The Thinking Process Visible
The reasoning behind this message is a model of disciplined performance engineering. The assistant is operating under a clear methodology:
- Hypothesis formation: B1 is causing a 5.7s regression via page-touch overhead.
- Intervention: Revert B1 by editing the CUDA source.
- Build verification: Ensure the change is actually compiled into the binary.
- Measurement: Run a benchmark to confirm the regression is eliminated.

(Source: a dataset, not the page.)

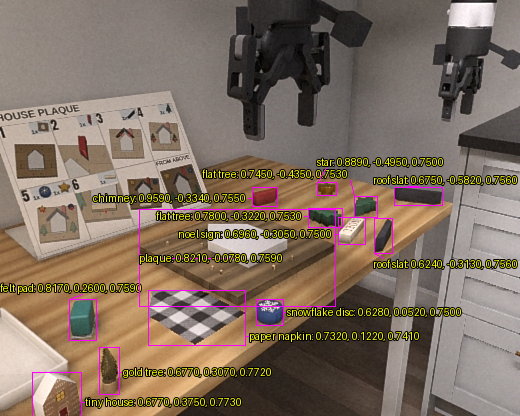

- Iteration: If the total time is still above baseline, isolate the next culprit. Step 3 — build verification — is where most engineers would cut corners. The cargo build "succeeded" with exit code 0. Many would assume the binary was correct and proceed directly to benchmarking. But the assistant noticed the absence of the "Compiling supraseal-c2" line and refused to trust the build output at face value. This skepticism — born from earlier experience with the build system's quirks — led to the manual verification in message 978. The choice of verification method is also telling. Rather than re-running the entire benchmark (which takes ~100 seconds), the assistant used a quick
lscommand that returned in milliseconds. This is a classic debugging technique: use the cheapest possible check to validate your assumption before committing to an expensive operation.
The Broader Methodology
This single message exemplifies the broader engineering philosophy visible throughout the cuzk project. The team is not making changes and hoping for the best; they are:
- Instrumenting first: Adding
CUZK_TIMINGprintf's before diagnosing regressions - Measuring precisely: Using wall-clock timers, GPU timers, and memory monitors
- Reverting decisively: When an optimization causes regression, removing it without hesitation
- Verifying thoroughly: Confirming that reverted code is actually gone from the binary
- Isolating variables: Testing one change at a time to identify root causes The 744-byte difference in a static library archive is a small thing — a rounding error in a 2.8 MB file. But it represents the difference between guesswork and certainty, between hoping the build worked and knowing it did. In performance engineering, where a single misattributed regression can send a team down a week-long rabbit hole, this kind of rigor is not pedantry — it's survival.
Conclusion
Message 978 is a masterclass in the forgotten art of build verification. In an era of "it compiles, ship it," the assistant took 30 seconds to confirm that a critical optimization reversion had actually taken effect. The 744 bytes that disappeared from libgroth16_cuda.a told a story of disciplined engineering: a harmful optimization identified, removed, and verified gone. The next benchmark would confirm whether this was enough to recover the baseline — but at this moment, the team knew they were measuring what they thought they were measuring, and that knowledge is priceless.